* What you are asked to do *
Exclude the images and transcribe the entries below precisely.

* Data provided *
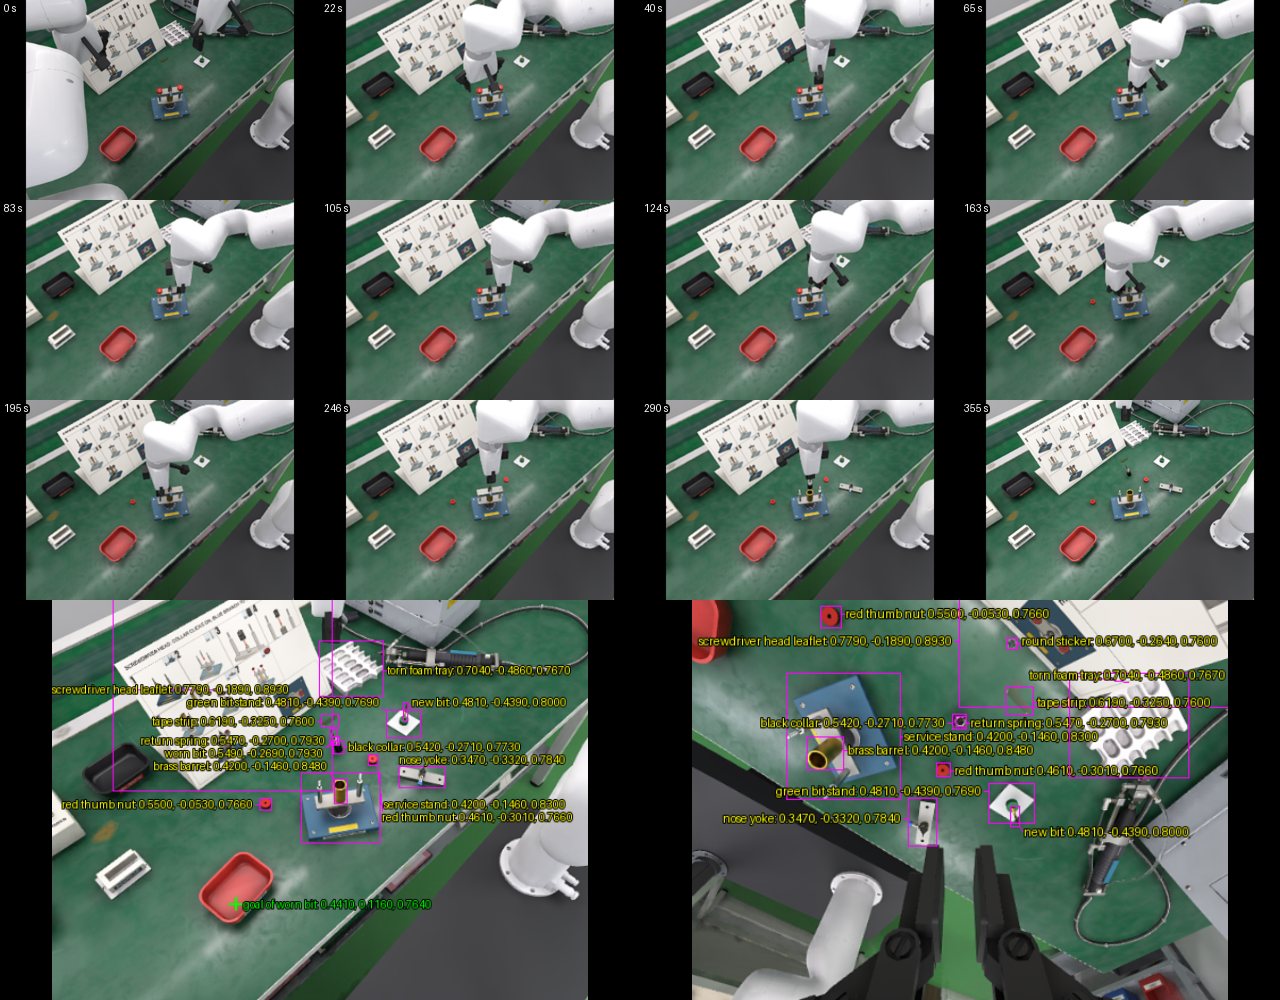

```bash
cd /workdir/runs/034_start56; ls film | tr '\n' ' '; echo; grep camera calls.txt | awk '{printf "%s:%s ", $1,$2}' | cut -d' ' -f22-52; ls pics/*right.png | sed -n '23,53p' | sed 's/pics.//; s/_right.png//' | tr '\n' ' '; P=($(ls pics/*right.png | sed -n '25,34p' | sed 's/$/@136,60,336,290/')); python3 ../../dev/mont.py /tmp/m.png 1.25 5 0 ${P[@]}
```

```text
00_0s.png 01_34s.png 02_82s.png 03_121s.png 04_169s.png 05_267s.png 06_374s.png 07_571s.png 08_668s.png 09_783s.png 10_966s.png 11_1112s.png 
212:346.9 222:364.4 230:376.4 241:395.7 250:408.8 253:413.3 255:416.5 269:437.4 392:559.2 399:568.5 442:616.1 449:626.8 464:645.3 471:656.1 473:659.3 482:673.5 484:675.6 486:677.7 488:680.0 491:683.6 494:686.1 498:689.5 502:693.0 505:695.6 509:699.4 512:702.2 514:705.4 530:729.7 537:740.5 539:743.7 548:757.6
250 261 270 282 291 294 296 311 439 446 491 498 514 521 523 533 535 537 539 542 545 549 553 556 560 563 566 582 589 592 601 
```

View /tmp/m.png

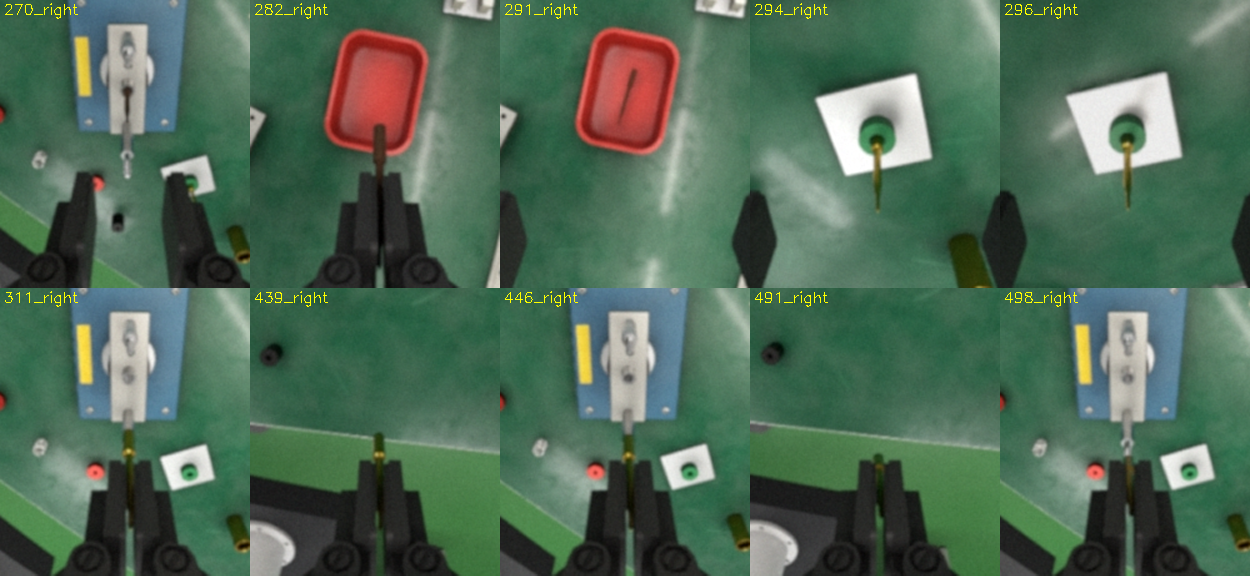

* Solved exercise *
```bash
cd /workdir/runs/034_start56; ls film | tr '\n' ' '; echo; grep camera calls.txt | awk '{printf "%s:%s ", $1,$2}' | cut -d' ' -f22-52; ls pics/*right.png | sed -n '23,53p' | sed 's/pics.//; s/_right.png//' | tr '\n' ' '; P=($(ls pics/*right.png | sed -n '25,34p' | sed 's/$/@136,60,336,290/')); python3 ../../dev/mont.py /tmp/m.png 1.25 5 0 ${P[@]}
```

```text
00_0s.png 01_34s.png 02_82s.png 03_121s.png 04_169s.png 05_267s.png 06_374s.png 07_571s.png 08_668s.png 09_783s.png 10_966s.png 11_1112s.png 
212:346.9 222:364.4 230:376.4 241:395.7 250:408.8 253:413.3 255:416.5 269:437.4 392:559.2 399:568.5 442:616.1 449:626.8 464:645.3 471:656.1 473:659.3 482:673.5 484:675.6 486:677.7 488:680.0 491:683.6 494:686.1 498:689.5 502:693.0 505:695.6 509:699.4 512:702.2 514:705.4 530:729.7 537:740.5 539:743.7 548:757.6
250 261 270 282 291 294 296 311 439 446 491 498 514 521 523 533 535 537 539 542 545 549 553 556 560 563 566 582 589 592 601 
```

View /tmp/m.png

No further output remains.